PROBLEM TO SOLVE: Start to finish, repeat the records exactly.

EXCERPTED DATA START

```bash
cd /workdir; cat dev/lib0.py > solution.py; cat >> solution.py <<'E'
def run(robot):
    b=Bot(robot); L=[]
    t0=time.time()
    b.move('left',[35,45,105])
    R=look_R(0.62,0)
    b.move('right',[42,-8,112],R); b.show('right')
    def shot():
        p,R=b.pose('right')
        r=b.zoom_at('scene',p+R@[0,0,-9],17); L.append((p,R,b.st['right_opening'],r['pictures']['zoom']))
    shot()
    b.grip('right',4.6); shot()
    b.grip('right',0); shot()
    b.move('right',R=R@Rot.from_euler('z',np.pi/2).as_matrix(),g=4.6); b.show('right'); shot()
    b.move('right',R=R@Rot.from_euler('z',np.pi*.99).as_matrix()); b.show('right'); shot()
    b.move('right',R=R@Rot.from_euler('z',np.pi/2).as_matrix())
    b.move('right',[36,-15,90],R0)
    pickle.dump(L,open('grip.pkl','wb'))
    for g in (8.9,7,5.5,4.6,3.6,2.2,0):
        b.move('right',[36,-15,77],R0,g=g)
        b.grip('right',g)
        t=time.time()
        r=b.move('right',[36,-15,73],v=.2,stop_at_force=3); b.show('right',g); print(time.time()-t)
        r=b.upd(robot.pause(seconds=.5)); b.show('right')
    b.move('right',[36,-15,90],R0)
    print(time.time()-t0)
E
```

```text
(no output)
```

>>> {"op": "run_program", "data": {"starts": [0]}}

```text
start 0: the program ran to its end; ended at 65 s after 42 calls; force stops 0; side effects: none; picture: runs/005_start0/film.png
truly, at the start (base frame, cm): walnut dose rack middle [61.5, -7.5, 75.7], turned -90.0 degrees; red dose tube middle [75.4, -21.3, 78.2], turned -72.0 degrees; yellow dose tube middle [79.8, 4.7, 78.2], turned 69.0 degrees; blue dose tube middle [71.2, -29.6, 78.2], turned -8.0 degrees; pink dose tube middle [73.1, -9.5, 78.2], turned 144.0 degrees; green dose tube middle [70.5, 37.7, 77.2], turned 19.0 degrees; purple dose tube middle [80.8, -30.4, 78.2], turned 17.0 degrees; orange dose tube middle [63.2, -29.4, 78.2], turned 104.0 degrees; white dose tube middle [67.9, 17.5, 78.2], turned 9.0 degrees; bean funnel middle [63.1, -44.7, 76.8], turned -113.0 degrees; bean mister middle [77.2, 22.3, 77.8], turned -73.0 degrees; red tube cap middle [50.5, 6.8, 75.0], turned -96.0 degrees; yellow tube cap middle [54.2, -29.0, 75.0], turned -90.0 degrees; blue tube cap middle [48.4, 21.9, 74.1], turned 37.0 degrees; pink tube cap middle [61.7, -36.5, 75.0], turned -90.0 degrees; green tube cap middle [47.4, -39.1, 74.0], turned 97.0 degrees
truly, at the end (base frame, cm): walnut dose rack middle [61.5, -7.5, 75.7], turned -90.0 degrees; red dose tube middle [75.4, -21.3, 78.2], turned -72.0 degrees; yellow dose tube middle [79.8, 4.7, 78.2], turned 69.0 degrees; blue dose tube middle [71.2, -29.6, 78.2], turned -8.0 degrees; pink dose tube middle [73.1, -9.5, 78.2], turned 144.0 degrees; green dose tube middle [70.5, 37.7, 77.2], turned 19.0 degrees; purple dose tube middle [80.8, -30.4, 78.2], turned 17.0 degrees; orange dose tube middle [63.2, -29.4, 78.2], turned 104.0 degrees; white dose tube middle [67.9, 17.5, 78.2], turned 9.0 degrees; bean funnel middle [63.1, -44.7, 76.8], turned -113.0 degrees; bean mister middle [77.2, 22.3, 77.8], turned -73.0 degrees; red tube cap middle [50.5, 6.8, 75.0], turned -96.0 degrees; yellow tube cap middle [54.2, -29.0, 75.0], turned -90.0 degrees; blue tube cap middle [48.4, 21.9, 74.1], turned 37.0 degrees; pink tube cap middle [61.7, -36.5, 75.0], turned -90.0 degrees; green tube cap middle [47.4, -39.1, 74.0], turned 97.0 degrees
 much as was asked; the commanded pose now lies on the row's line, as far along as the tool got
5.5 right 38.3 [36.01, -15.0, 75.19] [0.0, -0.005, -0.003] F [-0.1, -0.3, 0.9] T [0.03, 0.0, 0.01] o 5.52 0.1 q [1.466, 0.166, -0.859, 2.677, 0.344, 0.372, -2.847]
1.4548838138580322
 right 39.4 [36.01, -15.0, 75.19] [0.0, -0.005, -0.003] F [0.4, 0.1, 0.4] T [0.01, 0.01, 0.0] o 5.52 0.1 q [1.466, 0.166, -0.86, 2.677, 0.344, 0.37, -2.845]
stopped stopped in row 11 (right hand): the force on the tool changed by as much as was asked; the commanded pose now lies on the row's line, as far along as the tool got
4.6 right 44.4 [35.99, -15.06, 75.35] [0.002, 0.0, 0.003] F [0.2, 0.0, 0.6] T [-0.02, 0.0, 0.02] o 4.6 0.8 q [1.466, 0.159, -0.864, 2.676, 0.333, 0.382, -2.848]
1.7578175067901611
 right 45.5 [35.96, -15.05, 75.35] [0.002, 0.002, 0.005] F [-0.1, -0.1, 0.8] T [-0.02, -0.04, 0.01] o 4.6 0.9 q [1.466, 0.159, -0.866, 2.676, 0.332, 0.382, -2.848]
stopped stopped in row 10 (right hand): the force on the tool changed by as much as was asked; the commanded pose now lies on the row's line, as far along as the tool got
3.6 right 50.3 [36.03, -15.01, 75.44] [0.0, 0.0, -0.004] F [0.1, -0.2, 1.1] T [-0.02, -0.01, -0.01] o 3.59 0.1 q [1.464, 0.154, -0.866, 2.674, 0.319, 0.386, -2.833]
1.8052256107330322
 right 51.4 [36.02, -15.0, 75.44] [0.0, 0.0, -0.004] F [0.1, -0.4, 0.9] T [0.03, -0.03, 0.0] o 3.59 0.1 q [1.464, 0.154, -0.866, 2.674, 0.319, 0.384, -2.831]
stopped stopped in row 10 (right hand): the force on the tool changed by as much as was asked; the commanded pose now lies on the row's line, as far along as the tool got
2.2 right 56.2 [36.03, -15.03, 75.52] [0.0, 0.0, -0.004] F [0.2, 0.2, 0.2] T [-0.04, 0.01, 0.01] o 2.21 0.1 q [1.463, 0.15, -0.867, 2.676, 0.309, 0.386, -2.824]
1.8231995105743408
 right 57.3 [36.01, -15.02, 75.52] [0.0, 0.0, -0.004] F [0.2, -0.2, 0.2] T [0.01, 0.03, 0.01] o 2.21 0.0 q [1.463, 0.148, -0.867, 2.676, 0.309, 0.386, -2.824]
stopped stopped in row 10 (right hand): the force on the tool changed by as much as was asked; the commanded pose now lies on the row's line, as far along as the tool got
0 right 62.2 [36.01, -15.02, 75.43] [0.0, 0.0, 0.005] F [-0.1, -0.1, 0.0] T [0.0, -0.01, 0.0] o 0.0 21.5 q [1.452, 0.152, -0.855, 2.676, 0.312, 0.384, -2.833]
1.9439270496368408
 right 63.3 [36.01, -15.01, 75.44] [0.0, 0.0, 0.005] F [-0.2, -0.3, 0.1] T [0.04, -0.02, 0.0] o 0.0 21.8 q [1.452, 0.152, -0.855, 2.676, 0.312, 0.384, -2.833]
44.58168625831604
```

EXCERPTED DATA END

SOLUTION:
```bash
cd /workdir; cat dev/lib0.py > solution.py; cat >> solution.py <<'E'
def run(robot):
    b=Bot(robot); L=[]
    t0=time.time()
    b.move('left',[35,45,105])
    R=look_R(0.62,0)
    b.move('right',[42,-8,112],R); b.show('right')
    def shot():
        p,R=b.pose('right')
        r=b.zoom_at('scene',p+R@[0,0,-9],17); L.append((p,R,b.st['right_opening'],r['pictures']['zoom']))
    shot()
    b.grip('right',4.6); shot()
    b.grip('right',0); shot()
    b.move('right',R=R@Rot.from_euler('z',np.pi/2).as_matrix(),g=4.6); b.show('right'); shot()
    b.move('right',R=R@Rot.from_euler('z',np.pi*.99).as_matrix()); b.show('right'); shot()
    b.move('right',R=R@Rot.from_euler('z',np.pi/2).as_matrix())
    b.move('right',[36,-15,90],R0)
    pickle.dump(L,open('grip.pkl','wb'))
    for g in (8.9,7,5.5,4.6,3.6,2.2,0):
        b.move('right',[36,-15,77],R0,g=g)
        b.grip('right',g)
        t=time.time()
        r=b.move('right',[36,-15,73],v=.2,stop_at_force=3); b.show('right',g); print(time.time()-t)
        r=b.upd(robot.pause(seconds=.5)); b.show('right')
    b.move('right',[36,-15,90],R0)
    print(time.time()-t0)
E
```

```text
(no output)
```

>>> {"op": "run_program", "data": {"starts": [0]}}

```text
start 0: the program ran to its end; ended at 65 s after 42 calls; force stops 0; side effects: none; picture: runs/005_start0/film.png
truly, at the start (base frame, cm): walnut dose rack middle [61.5, -7.5, 75.7], turned -90.0 degrees; red dose tube middle [75.4, -21.3, 78.2], turned -72.0 degrees; yellow dose tube middle [79.8, 4.7, 78.2], turned 69.0 degrees; blue dose tube middle [71.2, -29.6, 78.2], turned -8.0 degrees; pink dose tube middle [73.1, -9.5, 78.2], turned 144.0 degrees; green dose tube middle [70.5, 37.7, 77.2], turned 19.0 degrees; purple dose tube middle [80.8, -30.4, 78.2], turned 17.0 degrees; orange dose tube middle [63.2, -29.4, 78.2], turned 104.0 degrees; white dose tube middle [67.9, 17.5, 78.2], turned 9.0 degrees; bean funnel middle [63.1, -44.7, 76.8], turned -113.0 degrees; bean mister middle [77.2, 22.3, 77.8], turned -73.0 degrees; red tube cap middle [50.5, 6.8, 75.0], turned -96.0 degrees; yellow tube cap middle [54.2, -29.0, 75.0], turned -90.0 degrees; blue tube cap middle [48.4, 21.9, 74.1], turned 37.0 degrees; pink tube cap middle [61.7, -36.5, 75.0], turned -90.0 degrees; green tube cap middle [47.4, -39.1, 74.0], turned 97.0 degrees
truly, at the end (base frame, cm): walnut dose rack middle [61.5, -7.5, 75.7], turned -90.0 degrees; red dose tube middle [75.4, -21.3, 78.2], turned -72.0 degrees; yellow dose tube middle [79.8, 4.7, 78.2], turned 69.0 degrees; blue dose tube middle [71.2, -29.6, 78.2], turned -8.0 degrees; pink dose tube middle [73.1, -9.5, 78.2], turned 144.0 degrees; green dose tube middle [70.5, 37.7, 77.2], turned 19.0 degrees; purple dose tube middle [80.8, -30.4, 78.2], turned 17.0 degrees; orange dose tube middle [63.2, -29.4, 78.2], turned 104.0 degrees; white dose tube middle [67.9, 17.5, 78.2], turned 9.0 degrees; bean funnel middle [63.1, -44.7, 76.8], turned -113.0 degrees; bean mister middle [77.2, 22.3, 77.8], turned -73.0 degrees; red tube cap middle [50.5, 6.8, 75.0], turned -96.0 degrees; yellow tube cap middle [54.2, -29.0, 75.0], turned -90.0 degrees; blue tube cap middle [48.4, 21.9, 74.1], turned 37.0 degrees; pink tube cap middle [61.7, -36.5, 75.0], turned -90.0 degrees; green tube cap middle [47.4, -39.1, 74.0], turned 97.0 degrees
 much as was asked; the commanded pose now lies on the row's line, as far along as the tool got
5.5 right 38.3 [36.01, -15.0, 75.19] [0.0, -0.005, -0.003] F [-0.1, -0.3, 0.9] T [0.03, 0.0, 0.01] o 5.52 0.1 q [1.466, 0.166, -0.859, 2.677, 0.344, 0.372, -2.847]
1.4548838138580322
 right 39.4 [36.01, -15.0, 75.19] [0.0, -0.005, -0.003] F [0.4, 0.1, 0.4] T [0.01, 0.01, 0.0] o 5.52 0.1 q [1.466, 0.166, -0.86, 2.677, 0.344, 0.37, -2.845]
stopped stopped in row 11 (right hand): the force on the tool changed by as much as was asked; the commanded pose now lies on the row's line, as far along as the tool got
4.6 right 44.4 [35.99, -15.06, 75.35] [0.002, 0.0, 0.003] F [0.2, 0.0, 0.6] T [-0.02, 0.0, 0.02] o 4.6 0.8 q [1.466, 0.159, -0.864, 2.676, 0.333, 0.382, -2.848]
1.7578175067901611
 right 45.5 [35.96, -15.05, 75.35] [0.002, 0.002, 0.005] F [-0.1, -0.1, 0.8] T [-0.02, -0.04, 0.01] o 4.6 0.9 q [1.466, 0.159, -0.866, 2.676, 0.332, 0.382, -2.848]
stopped stopped in row 10 (right hand): the force on the tool changed by as much as was asked; the commanded pose now lies on the row's line, as far along as the tool got
3.6 right 50.3 [36.03, -15.01, 75.44] [0.0, 0.0, -0.004] F [0.1, -0.2, 1.1] T [-0.02, -0.01, -0.01] o 3.59 0.1 q [1.464, 0.154, -0.866, 2.674, 0.319, 0.386, -2.833]
1.8052256107330322
 right 51.4 [36.02, -15.0, 75.44] [0.0, 0.0, -0.004] F [0.1, -0.4, 0.9] T [0.03, -0.03, 0.0] o 3.59 0.1 q [1.464, 0.154, -0.866, 2.674, 0.319, 0.384, -2.831]
stopped stopped in row 10 (right hand): the force on the tool changed by as much as was asked; the commanded pose now lies on the row's line, as far along as the tool got
2.2 right 56.2 [36.03, -15.03, 75.52] [0.0, 0.0, -0.004] F [0.2, 0.2, 0.2] T [-0.04, 0.01, 0.01] o 2.21 0.1 q [1.463, 0.15, -0.867, 2.676, 0.309, 0.386, -2.824]
1.8231995105743408
 right 57.3 [36.01, -15.02, 75.52] [0.0, 0.0, -0.004] F [0.2, -0.2, 0.2] T [0.01, 0.03, 0.01] o 2.21 0.0 q [1.463, 0.148, -0.867, 2.676, 0.309, 0.386, -2.824]
stopped stopped in row 10 (right hand): the force on the tool changed by as much as was asked; the commanded pose now lies on the row's line, as far along as the tool got
0 right 62.2 [36.01, -15.02, 75.43] [0.0, 0.0, 0.005] F [-0.1, -0.1, 0.0] T [0.0, -0.01, 0.0] o 0.0 21.5 q [1.452, 0.152, -0.855, 2.676, 0.312, 0.384, -2.833]
1.9439270496368408
 right 63.3 [36.01, -15.01, 75.44] [0.0, 0.0, 0.005] F [-0.2, -0.3, 0.1] T [0.04, -0.02, 0.0] o 0.0 21.8 q [1.452, 0.152, -0.855, 2.676, 0.312, 0.384, -2.833]
44.58168625831604
```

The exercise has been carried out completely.